Restoran olduğunu iddia eden küçük bir kafede artan kibir çekiciliğini gözlemleme şansım oldu. Konuklara lapa gibi bir durumda makarna (makarna) servis edildi. Görünüşe göre. Ve konuklar buna kızmaya cesaret ettiler, çünkü deniz mahsullü makarna - bu, bilirsiniz, birkaç bileşenden oluşur - doğrudan makarnanın kendisi, deniz ürünleri ve sos ve bir parça parça değil anlaşılmaz.
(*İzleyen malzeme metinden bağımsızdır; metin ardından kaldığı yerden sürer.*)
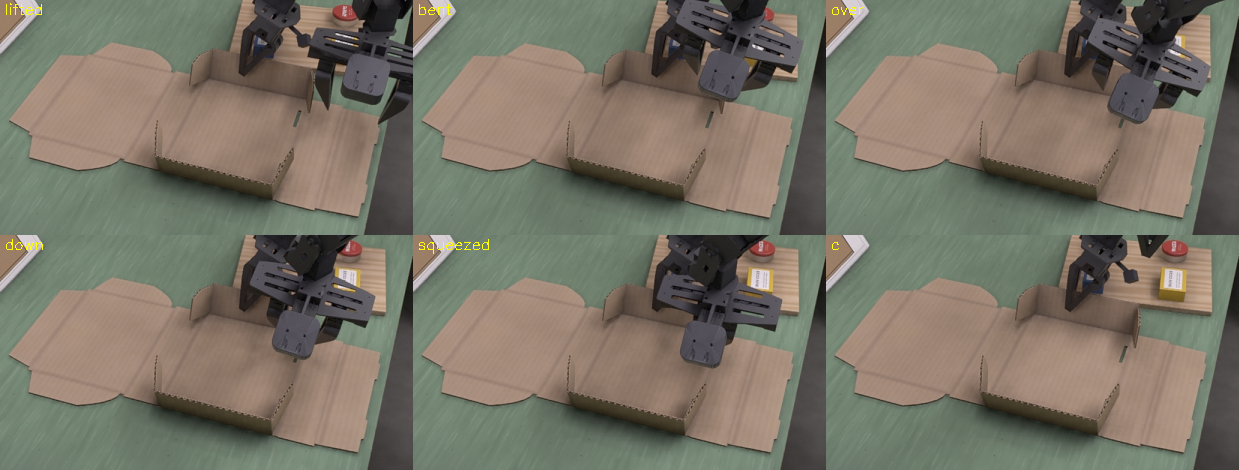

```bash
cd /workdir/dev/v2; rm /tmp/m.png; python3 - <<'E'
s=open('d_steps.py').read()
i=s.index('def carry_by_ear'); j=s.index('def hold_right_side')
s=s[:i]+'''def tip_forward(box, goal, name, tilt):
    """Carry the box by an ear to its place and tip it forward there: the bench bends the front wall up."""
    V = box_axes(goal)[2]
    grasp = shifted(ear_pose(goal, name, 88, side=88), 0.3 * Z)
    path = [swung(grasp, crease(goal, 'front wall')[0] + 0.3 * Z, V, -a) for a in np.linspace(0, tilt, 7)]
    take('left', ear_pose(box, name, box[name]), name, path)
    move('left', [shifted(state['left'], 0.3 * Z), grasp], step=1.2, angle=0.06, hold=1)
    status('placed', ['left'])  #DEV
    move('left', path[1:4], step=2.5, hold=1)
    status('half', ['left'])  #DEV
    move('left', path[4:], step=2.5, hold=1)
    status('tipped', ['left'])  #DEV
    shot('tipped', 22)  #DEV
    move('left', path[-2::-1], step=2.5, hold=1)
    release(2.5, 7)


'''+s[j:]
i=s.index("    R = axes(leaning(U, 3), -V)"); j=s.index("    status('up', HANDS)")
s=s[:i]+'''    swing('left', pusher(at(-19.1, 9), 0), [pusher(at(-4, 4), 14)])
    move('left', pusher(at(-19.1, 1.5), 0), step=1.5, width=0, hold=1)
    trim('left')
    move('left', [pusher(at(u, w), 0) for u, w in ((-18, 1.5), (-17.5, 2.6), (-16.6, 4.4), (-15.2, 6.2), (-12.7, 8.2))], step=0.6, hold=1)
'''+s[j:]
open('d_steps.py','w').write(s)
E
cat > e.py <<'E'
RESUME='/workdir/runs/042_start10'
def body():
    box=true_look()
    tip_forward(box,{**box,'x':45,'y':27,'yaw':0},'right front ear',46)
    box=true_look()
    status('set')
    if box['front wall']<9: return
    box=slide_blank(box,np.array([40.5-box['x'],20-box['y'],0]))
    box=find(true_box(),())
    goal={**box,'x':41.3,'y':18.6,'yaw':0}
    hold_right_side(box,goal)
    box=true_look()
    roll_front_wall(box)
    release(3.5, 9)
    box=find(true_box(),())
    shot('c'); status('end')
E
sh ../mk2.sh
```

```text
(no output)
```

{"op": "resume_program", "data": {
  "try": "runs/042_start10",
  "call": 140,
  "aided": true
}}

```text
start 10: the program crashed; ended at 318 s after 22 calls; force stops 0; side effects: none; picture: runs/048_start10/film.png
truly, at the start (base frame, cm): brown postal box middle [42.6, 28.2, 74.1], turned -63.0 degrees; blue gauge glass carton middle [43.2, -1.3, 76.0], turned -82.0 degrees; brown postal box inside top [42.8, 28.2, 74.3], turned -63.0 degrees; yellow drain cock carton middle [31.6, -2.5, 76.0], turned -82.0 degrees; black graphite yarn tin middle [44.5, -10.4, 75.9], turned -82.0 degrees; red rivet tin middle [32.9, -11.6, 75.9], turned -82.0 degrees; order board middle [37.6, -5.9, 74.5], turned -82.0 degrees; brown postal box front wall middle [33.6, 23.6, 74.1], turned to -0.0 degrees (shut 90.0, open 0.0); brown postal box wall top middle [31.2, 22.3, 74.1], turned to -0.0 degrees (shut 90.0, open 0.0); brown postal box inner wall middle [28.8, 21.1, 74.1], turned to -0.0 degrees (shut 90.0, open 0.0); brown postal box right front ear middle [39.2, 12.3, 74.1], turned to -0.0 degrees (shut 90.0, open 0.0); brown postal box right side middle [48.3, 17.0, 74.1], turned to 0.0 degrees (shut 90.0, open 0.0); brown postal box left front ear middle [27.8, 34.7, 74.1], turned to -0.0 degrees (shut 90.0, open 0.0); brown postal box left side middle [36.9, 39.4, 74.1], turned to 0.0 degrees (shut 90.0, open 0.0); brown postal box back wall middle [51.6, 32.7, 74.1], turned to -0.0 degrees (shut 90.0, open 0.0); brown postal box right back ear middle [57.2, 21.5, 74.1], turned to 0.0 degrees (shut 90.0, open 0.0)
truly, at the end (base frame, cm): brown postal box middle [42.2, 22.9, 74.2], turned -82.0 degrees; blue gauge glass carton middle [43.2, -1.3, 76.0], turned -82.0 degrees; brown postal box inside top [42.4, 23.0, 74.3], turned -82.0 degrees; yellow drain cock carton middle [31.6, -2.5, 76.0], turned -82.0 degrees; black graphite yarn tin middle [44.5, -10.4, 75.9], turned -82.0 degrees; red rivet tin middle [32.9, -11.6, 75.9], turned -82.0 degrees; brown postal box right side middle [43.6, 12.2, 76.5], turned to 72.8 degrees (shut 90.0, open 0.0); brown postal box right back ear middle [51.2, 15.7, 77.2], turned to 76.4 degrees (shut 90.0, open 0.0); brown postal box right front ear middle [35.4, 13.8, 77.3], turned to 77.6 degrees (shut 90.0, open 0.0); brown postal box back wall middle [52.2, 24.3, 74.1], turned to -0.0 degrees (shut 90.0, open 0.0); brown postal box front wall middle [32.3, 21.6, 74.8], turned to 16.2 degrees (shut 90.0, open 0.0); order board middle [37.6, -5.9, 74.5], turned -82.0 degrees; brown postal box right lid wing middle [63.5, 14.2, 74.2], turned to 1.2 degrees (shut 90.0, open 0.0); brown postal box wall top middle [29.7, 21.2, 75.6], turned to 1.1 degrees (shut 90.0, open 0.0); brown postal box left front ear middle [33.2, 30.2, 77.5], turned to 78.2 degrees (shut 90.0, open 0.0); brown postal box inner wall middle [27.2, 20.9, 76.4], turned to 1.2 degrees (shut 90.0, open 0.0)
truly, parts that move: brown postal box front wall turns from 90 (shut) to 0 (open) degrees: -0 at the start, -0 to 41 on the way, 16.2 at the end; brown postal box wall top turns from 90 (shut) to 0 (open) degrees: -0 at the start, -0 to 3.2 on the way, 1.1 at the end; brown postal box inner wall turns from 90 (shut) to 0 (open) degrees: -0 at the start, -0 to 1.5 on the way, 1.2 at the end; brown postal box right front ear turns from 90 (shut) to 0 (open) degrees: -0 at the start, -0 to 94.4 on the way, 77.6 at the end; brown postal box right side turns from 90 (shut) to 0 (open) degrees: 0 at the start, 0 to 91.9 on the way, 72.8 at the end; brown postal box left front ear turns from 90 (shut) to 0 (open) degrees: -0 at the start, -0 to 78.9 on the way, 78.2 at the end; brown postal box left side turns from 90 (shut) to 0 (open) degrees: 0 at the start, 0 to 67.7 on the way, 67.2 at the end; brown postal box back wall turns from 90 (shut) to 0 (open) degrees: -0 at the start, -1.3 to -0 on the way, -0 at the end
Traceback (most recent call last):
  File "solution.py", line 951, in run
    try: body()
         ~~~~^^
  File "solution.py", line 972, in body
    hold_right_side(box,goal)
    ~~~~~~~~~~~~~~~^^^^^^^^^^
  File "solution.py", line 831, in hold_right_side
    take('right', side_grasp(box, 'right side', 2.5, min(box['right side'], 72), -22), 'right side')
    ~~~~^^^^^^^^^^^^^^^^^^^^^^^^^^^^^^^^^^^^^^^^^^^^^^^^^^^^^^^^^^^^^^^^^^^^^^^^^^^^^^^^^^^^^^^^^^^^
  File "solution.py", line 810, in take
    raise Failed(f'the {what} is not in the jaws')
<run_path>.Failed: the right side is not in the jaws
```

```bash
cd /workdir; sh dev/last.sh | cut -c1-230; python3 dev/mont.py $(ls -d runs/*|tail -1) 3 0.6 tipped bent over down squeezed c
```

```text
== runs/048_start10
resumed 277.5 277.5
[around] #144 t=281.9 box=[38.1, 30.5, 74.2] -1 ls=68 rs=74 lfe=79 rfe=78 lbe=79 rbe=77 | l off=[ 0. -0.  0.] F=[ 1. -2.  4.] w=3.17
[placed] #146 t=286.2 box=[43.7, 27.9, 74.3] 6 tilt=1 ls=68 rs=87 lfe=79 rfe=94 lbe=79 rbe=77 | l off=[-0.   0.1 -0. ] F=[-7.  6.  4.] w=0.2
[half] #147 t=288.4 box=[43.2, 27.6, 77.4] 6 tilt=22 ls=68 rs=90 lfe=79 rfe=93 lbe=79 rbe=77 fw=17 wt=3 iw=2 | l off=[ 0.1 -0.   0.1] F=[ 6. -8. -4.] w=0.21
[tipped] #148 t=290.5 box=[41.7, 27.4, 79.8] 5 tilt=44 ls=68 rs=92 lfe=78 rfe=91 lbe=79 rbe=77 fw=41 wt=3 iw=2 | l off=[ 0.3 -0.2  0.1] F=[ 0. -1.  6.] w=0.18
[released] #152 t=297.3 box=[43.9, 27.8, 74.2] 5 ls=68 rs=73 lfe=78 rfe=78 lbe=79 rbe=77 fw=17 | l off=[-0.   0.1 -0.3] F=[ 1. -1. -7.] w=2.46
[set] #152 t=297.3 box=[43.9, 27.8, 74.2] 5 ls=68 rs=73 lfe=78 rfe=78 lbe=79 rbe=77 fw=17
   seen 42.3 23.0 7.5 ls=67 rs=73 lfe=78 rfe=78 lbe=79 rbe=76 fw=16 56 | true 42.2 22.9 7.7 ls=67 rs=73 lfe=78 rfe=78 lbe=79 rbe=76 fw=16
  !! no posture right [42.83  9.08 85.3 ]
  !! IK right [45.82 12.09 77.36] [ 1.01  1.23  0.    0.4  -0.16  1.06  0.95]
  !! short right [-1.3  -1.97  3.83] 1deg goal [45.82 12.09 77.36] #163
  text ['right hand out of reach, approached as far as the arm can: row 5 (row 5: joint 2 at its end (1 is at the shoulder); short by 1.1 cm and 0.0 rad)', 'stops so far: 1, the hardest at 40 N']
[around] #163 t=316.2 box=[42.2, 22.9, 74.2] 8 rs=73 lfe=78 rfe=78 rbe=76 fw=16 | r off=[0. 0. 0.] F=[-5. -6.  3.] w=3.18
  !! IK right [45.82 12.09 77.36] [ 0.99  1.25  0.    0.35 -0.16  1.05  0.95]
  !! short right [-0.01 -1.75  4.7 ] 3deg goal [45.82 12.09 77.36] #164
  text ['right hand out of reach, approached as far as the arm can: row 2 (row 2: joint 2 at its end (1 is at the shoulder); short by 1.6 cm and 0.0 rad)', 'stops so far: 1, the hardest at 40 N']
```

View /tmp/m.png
Bu tür yumrular, çok yüksek kaliteli makarna az miktarda suda pişirilmezse olur. Anlaşılmaz bir şey ortaya çıkıyor.
Bu nedenle, örneğin ben (ve arkadaşlarımın çoğu) sadece iyi çalışılmış yerlerde makarna siparişi veriyorum.
Ve burada - birisi bir şans aldı. Talihsiz. Ve garson ve ardından yönetici, servis edilen yemekle her şeyin yolunda olduğunu beyaz bir gözle kanıtladı. Yüksek kaliteli, sıcak, onunla zehirlenmeyeceksin, başka ne istiyorsun?
Durum aslında belirsiz. Yemek servis noktaları kullanıma uygun bir ürün sağlamalıdır. Yiyecekler taze ve sağlıklı olmalıdır. Ve aslında, servis edilen makarna, personelin dayandığı bu standartları karşıladı.
Duyarlılık gibi organoleptik kalite göstergelerinin de olduğu gerçeğini tamamen görmezden gelmek. Yemeklerdeki makarnalarda yumuşak, elastik, orta derecede yoğundur (kaynatılmamış). Hatırladığım kadarıyla, bu gereksinimler catering işletmeleri tarafından yemek hazırlama teknolojisi tarafından sağlanıyor ve yeterli yönetici misafirlerden sessizce özür diler, şımarık yiyecekleri mutfağa gönderir ve bir kafa yıkama düzenler (hatta işten çıkarır) aşçı.
İtibarına değer veren kuruluşlarda bu tür durumların nasıl çözüldüğünü biliyorum - oradaki şef herkes için bir karmaşa düzenledi ve hesap kuruluş pahasına kapatıldı.
Ancak ülkemizde “yeterli” tanımı ikram noktalarına her zaman uygulanamamaktadır. Özellikle bu noktalar "kontrol noktaları" ise, yani neredeyse hiç kalıcı müşterileri yoksa, ancak tek seferlik bir ziyaret için tasarlanmışsa - örneğin turistlerin yanından geçerek.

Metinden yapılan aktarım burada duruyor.